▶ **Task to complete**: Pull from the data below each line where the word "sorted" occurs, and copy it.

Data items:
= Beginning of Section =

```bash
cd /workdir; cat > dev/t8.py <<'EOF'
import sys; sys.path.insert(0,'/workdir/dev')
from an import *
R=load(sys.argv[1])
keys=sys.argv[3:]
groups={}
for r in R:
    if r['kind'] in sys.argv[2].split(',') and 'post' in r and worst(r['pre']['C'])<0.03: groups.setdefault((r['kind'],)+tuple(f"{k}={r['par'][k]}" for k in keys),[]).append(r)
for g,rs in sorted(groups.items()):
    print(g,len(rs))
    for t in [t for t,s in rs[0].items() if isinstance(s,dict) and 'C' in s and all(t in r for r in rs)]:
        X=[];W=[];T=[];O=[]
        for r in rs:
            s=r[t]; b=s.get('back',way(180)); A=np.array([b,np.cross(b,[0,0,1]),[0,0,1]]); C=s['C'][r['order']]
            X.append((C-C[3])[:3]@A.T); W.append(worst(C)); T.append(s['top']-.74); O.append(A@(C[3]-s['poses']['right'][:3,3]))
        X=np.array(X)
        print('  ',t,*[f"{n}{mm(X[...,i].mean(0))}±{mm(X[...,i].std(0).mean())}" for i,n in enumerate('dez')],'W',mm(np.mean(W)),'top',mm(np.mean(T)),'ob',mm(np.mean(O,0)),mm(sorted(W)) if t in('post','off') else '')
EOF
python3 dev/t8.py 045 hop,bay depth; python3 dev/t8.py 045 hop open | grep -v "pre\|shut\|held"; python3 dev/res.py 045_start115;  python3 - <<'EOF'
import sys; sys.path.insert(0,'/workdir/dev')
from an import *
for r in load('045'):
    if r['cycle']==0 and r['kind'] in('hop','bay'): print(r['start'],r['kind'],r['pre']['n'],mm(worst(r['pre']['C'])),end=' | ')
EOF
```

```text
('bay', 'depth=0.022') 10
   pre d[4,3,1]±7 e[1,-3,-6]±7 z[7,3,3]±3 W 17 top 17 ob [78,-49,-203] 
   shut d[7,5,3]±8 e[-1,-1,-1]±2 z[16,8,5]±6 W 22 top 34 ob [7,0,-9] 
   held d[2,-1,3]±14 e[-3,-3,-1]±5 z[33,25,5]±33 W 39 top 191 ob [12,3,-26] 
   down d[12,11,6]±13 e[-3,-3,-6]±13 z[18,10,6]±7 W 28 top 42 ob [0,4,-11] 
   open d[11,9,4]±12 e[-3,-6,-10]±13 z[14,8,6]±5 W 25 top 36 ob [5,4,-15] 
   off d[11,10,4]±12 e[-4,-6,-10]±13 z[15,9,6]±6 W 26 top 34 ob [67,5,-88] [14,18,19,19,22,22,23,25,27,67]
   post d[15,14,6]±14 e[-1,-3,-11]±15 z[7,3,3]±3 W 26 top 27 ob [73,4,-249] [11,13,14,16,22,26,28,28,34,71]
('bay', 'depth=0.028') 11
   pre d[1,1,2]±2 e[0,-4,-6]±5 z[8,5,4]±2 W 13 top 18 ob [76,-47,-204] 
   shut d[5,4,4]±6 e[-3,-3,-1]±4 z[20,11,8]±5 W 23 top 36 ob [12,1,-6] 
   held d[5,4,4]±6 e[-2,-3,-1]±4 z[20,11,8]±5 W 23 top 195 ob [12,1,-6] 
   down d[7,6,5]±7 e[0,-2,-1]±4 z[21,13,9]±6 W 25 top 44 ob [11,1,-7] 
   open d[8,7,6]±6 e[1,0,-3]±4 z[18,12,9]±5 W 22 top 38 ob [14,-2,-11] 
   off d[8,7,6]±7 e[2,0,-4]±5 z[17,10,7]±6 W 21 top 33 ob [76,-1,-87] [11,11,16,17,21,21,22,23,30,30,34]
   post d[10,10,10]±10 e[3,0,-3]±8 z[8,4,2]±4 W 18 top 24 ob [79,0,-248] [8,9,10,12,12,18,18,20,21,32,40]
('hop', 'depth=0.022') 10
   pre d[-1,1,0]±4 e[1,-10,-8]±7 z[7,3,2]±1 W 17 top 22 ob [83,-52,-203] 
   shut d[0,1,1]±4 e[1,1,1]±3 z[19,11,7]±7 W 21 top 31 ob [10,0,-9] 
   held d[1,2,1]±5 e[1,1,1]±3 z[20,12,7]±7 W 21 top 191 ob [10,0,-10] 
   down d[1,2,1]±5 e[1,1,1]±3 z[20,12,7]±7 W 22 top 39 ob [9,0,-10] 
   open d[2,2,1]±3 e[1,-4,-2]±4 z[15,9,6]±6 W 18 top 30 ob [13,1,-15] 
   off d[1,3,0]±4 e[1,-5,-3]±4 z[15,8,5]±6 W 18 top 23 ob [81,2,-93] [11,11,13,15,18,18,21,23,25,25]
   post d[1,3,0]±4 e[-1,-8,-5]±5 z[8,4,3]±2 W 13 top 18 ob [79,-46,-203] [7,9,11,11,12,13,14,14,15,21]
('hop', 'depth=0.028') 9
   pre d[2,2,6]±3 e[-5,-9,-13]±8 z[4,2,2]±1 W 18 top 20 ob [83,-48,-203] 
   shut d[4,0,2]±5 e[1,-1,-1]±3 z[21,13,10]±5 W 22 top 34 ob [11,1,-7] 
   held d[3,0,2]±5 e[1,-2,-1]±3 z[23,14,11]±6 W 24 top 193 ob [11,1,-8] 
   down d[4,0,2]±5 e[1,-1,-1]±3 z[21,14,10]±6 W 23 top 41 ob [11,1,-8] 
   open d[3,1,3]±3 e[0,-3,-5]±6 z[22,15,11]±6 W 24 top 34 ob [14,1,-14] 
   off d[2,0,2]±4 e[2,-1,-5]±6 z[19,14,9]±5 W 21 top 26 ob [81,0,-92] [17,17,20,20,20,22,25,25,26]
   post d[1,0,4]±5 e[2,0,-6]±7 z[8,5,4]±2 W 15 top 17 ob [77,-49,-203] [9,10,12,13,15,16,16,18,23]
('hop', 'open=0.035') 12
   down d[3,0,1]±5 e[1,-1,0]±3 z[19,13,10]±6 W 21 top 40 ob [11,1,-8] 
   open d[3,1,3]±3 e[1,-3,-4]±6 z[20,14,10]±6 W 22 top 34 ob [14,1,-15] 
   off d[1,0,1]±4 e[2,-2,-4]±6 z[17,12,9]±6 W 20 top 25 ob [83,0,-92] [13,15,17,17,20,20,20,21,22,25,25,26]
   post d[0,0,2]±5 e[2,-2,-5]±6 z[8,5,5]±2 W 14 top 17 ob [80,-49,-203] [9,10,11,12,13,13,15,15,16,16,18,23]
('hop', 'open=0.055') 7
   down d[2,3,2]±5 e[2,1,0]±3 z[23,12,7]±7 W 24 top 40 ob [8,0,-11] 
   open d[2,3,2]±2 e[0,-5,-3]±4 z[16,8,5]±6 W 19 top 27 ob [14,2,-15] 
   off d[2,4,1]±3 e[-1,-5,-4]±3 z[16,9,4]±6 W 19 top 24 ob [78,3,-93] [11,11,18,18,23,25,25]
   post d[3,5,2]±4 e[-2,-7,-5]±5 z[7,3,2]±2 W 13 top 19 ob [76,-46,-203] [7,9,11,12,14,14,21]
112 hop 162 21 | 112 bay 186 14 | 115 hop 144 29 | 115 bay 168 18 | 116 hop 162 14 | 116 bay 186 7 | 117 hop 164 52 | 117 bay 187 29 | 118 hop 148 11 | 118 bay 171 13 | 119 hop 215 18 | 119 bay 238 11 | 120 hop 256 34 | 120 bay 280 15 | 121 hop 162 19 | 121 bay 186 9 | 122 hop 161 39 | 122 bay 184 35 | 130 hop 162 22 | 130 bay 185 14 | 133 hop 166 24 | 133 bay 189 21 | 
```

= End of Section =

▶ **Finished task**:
for g,rs in sorted(groups.items()):
        print('  ',t,*[f"{n}{mm(X[...,i].mean(0))}±{mm(X[...,i].std(0).mean())}" for i,n in enumerate('dez')],'W',mm(np.mean(W)),'top',mm(np.mean(T)),'ob',mm(np.mean(O,0)),mm(sorted(W)) if t in('post','off') else '')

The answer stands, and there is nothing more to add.